La sigla F.I.O.M. è l’acronimo della più antica federazione sindacale di categoria e significa Federazione Impiegati Operai Metallurgici, anche se qualche suo militante non se lo ricorda neppure. Ebbene, gli straordinari operai, impiegati e tecnici che fondarono nell’ultima decade del XIX secolo questo sindacato avevano in testa, oltre che i loro diritti che allora erano tutti da conquistare, anche i doveri che avevano imparato a rispettare.

Potrei esemplificare ad libitum, ma mi fermo qui, suggerendo solo di riprendere la lettura di alcuni classici anche abbastanza recenti, che dovrebbero essere proposti addirittura in famiglia e certamente a scuola. Utile una lettura mazziniana:

«Colla teoria dei diritti possiamo insorgere e rovesciare gli ostacoli; ma non fondare forte e durevole l’armonia di tutti gli elementi che compongono la Nazione. Colla teoria della felicità, del benessere dato per oggetto primo alla vita, noi formeremo uomini egoisti, adoratori della materia, che porteranno le vecchie passioni nell’ordine nuovo e lo corromperanno pochi mesi dopo. Si tratta dunque di trovare un principio educatore superiore a siffatta teoria che guidi gli uomini al meglio, che insegni loro la costanza nel sacrificio, che li vincoli ai loro fratelli senza farli dipendenti dall’idea d’un solo o dalla forza di tutti. E questo principio è il DOVERE. Bisogna convincere gli uomini ch’essi, figli tutti d’un solo Dio, hanno ad essere qui in terra esecutori d’una sola Legge – che ognuno d’essi, deve vivere, non per sé, ma per gli altri – che lo scopo della loro vita non è quello di essere più o meno felici, ma di rendere sé stessi e gli altri migliori – che il combattere l’ingiustizia e l’errore a beneficio dei loro fratelli, e dovunque si trova, è non solamente diritto, ma dovere: dovere da non negligersi senza colpa – dovere di tutta la vita
(Giuseppe Mazzini, Dei Doveri dell’Uomo, 1860)

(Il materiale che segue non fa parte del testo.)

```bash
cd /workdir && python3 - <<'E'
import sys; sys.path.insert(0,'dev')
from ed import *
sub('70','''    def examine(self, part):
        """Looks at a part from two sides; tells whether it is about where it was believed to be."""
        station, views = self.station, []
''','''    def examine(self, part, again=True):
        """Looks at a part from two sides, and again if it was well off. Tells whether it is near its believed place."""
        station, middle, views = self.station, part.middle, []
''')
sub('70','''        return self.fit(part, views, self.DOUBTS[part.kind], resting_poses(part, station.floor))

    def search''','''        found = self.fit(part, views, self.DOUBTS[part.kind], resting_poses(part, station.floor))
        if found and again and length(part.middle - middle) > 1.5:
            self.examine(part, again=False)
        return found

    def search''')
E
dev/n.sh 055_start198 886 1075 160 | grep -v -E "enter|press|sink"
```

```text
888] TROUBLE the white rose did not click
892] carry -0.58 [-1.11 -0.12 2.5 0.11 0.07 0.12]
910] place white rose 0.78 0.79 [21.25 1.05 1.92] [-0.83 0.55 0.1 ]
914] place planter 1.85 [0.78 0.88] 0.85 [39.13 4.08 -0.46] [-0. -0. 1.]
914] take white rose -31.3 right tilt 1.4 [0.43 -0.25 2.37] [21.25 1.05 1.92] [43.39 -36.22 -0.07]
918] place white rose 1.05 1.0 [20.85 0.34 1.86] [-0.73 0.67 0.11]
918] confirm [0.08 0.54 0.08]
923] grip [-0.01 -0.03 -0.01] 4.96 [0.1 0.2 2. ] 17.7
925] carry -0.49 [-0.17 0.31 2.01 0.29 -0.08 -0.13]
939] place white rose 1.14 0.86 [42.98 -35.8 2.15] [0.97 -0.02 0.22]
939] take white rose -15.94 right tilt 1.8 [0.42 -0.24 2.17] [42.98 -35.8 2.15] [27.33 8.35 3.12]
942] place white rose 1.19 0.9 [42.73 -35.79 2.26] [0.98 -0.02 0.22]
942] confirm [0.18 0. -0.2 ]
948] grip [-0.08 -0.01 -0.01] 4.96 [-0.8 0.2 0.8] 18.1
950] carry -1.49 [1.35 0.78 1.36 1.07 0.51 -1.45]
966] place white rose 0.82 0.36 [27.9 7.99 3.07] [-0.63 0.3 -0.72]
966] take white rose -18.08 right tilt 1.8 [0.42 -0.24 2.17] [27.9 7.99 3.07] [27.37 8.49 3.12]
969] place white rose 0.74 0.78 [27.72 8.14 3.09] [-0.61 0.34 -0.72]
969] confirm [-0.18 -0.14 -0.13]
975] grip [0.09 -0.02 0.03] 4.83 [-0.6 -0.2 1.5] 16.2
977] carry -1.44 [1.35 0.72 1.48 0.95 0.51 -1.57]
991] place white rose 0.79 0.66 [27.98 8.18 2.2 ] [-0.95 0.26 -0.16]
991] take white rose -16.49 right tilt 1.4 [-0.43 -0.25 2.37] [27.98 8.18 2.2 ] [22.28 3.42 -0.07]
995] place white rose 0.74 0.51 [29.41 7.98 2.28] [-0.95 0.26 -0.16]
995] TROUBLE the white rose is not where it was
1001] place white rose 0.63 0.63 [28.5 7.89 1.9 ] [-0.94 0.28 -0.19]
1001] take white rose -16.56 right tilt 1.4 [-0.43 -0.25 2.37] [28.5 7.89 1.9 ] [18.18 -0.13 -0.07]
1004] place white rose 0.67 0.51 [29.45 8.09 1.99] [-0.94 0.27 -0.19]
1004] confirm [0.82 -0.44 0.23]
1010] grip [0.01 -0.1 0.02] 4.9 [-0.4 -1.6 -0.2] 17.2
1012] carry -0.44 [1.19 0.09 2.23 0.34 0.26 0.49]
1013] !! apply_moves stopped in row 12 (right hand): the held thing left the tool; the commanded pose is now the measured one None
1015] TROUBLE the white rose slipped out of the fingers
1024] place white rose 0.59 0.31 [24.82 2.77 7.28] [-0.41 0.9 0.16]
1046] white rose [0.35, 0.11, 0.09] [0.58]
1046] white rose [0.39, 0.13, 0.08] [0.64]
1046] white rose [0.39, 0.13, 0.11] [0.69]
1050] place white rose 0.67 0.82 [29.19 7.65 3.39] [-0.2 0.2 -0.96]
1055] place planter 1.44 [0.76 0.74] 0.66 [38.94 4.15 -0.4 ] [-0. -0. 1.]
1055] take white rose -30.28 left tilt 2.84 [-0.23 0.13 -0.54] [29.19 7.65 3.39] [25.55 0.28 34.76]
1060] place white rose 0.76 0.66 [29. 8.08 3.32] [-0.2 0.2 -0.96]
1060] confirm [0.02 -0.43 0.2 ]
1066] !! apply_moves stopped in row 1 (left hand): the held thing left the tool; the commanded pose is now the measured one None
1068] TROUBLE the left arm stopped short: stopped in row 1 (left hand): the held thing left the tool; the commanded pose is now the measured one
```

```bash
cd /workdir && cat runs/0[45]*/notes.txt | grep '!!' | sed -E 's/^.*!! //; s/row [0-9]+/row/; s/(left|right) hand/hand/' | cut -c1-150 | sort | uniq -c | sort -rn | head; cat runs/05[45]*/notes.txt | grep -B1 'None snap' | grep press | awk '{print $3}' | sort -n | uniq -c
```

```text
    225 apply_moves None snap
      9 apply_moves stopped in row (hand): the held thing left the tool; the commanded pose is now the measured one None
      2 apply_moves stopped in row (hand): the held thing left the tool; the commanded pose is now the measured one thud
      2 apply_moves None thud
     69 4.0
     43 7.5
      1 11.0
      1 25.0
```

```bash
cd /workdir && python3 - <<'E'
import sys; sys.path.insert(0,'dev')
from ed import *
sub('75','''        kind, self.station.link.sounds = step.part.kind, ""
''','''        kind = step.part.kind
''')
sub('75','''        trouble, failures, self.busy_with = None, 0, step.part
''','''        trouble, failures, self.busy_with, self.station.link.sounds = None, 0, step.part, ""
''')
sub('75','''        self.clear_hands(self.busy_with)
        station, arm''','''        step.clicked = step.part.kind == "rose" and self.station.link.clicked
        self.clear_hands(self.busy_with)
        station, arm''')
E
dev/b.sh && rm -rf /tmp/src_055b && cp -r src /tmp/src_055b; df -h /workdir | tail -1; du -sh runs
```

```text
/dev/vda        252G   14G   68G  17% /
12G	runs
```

Dopo il grande Italiano, sulle sue tracce troviamo politici come il Presidente americano Woodrow T. Wilson, il premier britannico David Lloyd George, e anche diversi leader post coloniali come Gandhi, David Ben Gurion, Golda Meir, Nehru e Sun Yat Sen.

Suggerirei a Stefano Bonaccini che mi auguro sia eletto segretario del PD di riprendere questa letteratura etico-politica.